La maison individuelle à Nantes, entre recul des ventes et forte demande

30 % de ventes en moins, une demande qui ne faiblit pas, et des professionnels sur la corde raide : la maison individuelle à Nantes traverse une zone de turbulence rarement vue ces dernières années. Les chiffres, sans appel, racontent une histoire où l’offre peine à suivre, tandis que les besoins en logement restent vifs.

Chute importante des ventes

En 2022, les ventes de maisons individuelles en Loire-Atlantique ont connu une dégringolade impressionnante : -30 %, selon l’observatoire Markemétron. Ce recul ne se limite pas à la région nantaise ; il reflète un mouvement national où seules 95 000 maisons ont trouvé preneur, bien loin des 140 000 espérées. Ce constat, Julien Depreux, président du pôle habitat à la Fédération française du bâtiment (FFB) de Loire-Atlantique, le décrit sans détour : le secteur est en crise, et ses conséquences s’annoncent lourdes. Pour lui, il devient urgent d’ouvrir le débat sur des solutions concrètes pour enrayer cette spirale négative.

Impact de la crise économique et règles environnementales contraignantes

La situation économique, déjà tendue, a été aggravée par une série de coups durs. En tête, la crise mondiale de l’approvisionnement en matières premières. Les constructeurs ont vu les prix s’envoler, parfois de 25 %, alors que les matériaux, briques, tuiles, carrelages, devenaient plus rares et que l’énergie pour les produire pesait lourd sur la facture. À ce contexte tendu s’ajoute l’application de la réglementation environnementale RE2020, qui vise à renforcer les exigences écologiques du secteur. Cette nouvelle règle a posé son lot de contraintes, alourdissant encore la tâche des professionnels du bâtiment.
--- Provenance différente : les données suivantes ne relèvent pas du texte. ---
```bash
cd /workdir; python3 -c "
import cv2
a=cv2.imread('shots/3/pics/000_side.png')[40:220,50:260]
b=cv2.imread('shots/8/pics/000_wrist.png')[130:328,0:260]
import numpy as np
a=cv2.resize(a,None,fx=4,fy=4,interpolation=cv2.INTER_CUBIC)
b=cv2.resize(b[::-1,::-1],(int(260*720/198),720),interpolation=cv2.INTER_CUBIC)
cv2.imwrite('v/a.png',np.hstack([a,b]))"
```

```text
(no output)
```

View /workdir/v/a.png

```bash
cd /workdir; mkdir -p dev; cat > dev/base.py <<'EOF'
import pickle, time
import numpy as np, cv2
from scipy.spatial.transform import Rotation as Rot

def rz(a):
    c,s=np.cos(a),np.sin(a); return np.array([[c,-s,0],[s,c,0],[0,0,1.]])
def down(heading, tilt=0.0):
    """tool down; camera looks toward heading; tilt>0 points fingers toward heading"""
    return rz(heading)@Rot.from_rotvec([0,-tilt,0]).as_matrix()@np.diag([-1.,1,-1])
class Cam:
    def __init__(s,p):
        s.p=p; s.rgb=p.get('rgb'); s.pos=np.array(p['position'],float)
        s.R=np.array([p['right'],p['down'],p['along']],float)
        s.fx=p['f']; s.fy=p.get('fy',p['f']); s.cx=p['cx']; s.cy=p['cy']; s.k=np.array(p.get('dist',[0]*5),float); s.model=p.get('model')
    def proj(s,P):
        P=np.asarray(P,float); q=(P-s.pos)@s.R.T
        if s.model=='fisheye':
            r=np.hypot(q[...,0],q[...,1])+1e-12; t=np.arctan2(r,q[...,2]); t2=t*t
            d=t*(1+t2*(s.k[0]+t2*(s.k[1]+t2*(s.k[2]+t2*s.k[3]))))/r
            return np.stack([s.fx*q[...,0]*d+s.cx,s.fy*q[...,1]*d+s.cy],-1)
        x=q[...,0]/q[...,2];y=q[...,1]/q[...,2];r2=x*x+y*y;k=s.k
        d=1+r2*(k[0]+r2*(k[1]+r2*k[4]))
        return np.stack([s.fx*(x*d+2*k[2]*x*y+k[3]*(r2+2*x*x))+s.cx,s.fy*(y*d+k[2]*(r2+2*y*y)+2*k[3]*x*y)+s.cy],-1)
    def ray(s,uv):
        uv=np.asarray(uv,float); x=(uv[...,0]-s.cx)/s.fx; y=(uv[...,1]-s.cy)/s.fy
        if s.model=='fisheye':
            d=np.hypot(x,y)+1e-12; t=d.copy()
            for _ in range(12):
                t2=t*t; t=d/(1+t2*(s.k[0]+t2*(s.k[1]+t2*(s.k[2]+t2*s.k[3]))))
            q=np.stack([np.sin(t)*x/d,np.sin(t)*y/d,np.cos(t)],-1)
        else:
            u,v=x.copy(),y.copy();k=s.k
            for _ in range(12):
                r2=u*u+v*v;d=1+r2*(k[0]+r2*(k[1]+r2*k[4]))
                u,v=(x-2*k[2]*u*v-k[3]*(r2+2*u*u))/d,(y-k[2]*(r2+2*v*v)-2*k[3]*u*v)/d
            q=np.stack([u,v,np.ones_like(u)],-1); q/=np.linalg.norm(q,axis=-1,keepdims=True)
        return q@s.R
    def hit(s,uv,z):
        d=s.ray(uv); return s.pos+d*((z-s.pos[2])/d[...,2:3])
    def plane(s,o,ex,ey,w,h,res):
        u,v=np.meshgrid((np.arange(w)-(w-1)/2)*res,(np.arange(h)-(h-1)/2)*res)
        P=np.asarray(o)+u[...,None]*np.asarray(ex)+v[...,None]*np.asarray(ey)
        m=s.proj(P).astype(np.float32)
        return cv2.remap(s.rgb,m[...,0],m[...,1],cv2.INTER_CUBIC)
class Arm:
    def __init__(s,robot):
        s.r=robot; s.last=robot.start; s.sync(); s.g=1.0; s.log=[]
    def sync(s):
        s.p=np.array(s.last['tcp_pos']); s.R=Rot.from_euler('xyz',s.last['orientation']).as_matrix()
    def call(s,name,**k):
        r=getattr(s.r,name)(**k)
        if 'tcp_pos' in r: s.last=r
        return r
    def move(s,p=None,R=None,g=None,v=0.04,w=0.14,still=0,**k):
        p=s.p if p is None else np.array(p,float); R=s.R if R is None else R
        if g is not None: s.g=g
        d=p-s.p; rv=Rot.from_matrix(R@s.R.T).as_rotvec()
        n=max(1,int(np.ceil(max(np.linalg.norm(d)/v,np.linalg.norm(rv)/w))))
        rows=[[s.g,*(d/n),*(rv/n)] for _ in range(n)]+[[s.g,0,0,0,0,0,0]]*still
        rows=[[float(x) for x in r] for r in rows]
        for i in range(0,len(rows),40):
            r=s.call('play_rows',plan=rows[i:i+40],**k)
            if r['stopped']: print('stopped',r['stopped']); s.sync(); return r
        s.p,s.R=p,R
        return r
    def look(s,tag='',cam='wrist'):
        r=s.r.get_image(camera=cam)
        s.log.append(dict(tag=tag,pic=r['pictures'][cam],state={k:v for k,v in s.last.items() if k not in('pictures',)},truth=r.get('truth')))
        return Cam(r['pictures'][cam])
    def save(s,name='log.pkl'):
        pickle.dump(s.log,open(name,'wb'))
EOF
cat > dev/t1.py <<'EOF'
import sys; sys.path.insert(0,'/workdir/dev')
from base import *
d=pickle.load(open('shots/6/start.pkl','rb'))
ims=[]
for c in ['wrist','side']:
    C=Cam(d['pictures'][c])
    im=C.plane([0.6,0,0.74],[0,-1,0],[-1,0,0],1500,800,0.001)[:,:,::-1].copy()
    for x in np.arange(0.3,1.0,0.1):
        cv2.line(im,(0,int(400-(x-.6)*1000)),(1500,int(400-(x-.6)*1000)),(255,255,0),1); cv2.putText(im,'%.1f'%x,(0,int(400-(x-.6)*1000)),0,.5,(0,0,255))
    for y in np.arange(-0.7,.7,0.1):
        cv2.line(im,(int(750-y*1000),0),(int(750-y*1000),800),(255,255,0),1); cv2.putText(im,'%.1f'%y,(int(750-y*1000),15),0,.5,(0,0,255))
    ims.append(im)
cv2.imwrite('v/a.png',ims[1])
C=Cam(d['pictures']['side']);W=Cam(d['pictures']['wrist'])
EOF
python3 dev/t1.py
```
Adaptation des constructeurs face à des conditions d’acquisition de plus en plus complexes

Dans ce climat, acheter une maison neuve à Nantes est devenu un véritable parcours du combattant. Les taux d’emprunt remontent, les banques se montrent bien plus sélectives sur l’octroi de crédits immobiliers : la porte d’entrée à la propriété se referme pour bon nombre de candidats, en particulier pour les primo-accédants. Les constructeurs, eux, ont dû revoir leur copie pour continuer à exister. Julien Depreux l’affirme : élargir la gamme de produits devient vital. Certaines entreprises, à l’image de Depreux constructions, ont misé sur le sur-mesure et le haut de gamme. Mais cette stratégie a un revers : le prix moyen d’une maison a bondi de 220 000 € à 275 000 € en un an. Résultat, si le secteur parvient à répondre à une clientèle exigeante, il laisse sur le bord de la route ceux qui rêvaient d’un premier achat.

Les mesures du Zan en cause aussi

Autre facteur de blocage, le Zan, Zéro Artificialisation Nette, bouleverse la donne. L’objectif est clair : réduire de moitié le rythme d’artificialisation des sols d’ici 2030. Ambitieux, certes, mais les contraintes imposées sont jugées particulièrement rudes par les professionnels. Julien Depreux ne cache pas son inquiétude : le Zan limite drastiquement la possibilité de bâtir, notamment sur des terrains diffus hors lotissements, parfois en deuxième rideau. Or, ces parcelles représentent jusqu’à la moitié du foncier exploité par certains constructeurs, qui se retrouvent désormais dans l’impossibilité de les valoriser.

Face à ces défis, les perspectives pour la maison individuelle à Nantes restent floues. Les projections de la Dréal sur les permis de construire annoncent déjà une nouvelle baisse pour 2023. Beaucoup s’attendent à une année encore plus tendue. Pourtant, la crise peut aussi être un point de bascule. Miser sur des constructions écologiques, inventer des modèles sur mesure, viser l’excellence architecturale : ces voies permettent d’imaginer un secteur qui se réinvente, en phase avec les besoins et les contraintes d’aujourd’hui. La maison individuelle à Nantes n’a pas dit son dernier mot : entre incertitudes et nouveaux horizons, le secteur pourrait bien surprendre ceux qui le croyaient à bout de souffle.